Nur sieben Startelf-Einsätze in 2016

Nein, ein leichtes Jahr hat der Pole wahrlich nicht hinter sich. Monatelang war er weg vom Fenster, in einer körperlichen Krise, die ihn weit zurückwarf. Der 26-Jährige brauchte bis in den Herbst, um sich auf ein Niveau zurück zu arbeiten, das ihm erlaubte, wieder eine Alternative für Trainer Peter Stöger zu sein.

Pawel Olkowski meldete sich gegen Dortmund eindrucksvoll zurück. (Foto: MV)

Pawel Olkowski meldete sich gegen Dortmund eindrucksvoll zurück. (Foto: MV)

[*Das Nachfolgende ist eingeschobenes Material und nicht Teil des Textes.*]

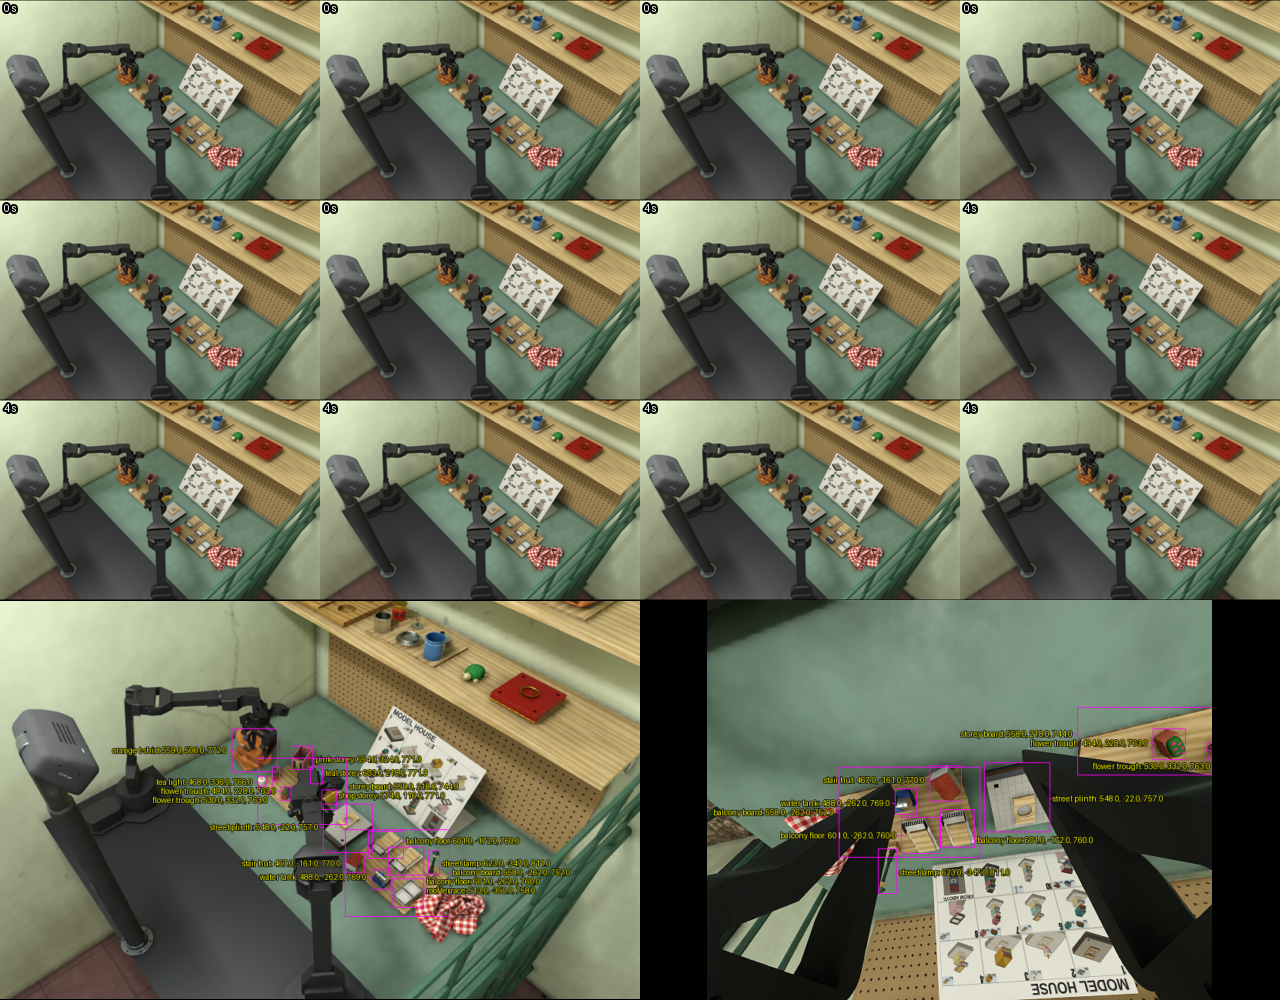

Gegen Hoffenheim im DFB-Pokal stand Olkowski erst zum vierten Mal überhaupt im Jahr 2016 in der Anfangsformation. Seine starke Leistung wurde registriert, doch hinter Frederik Sörensen blieb der Pole bis in den Dezember hinein auf der Bank. Erst die Verletzung von Marcel Risse und das Vakuum auf rechts spülte Olkowski zurück in die erste Elf. Und was er gegen Dortmund, Bremen und Leverkusen ablieferte, war insbesondere unter Berücksichtigung der fehlenden Spielpraxis aller Ehren wert.

Olkowski will Anspruch auf einen Stammplatz untermauern

Im neuen Jahr kam Olkowski zunächst noch nicht in Gang. Der Pole schleppte ein paar Problemchen aus dem Leverkusen-Derby mit in die erste Trainingswoche. Die sind nun aber auskuriert. Am Mittwoch gegen den VfB Stuttgart (ab 14 Uhr im GBK-Liveticker) will er sich erstmals wieder in einem Spiel präsentieren und seine Ansprüche auf einen Stammplatz untermauern.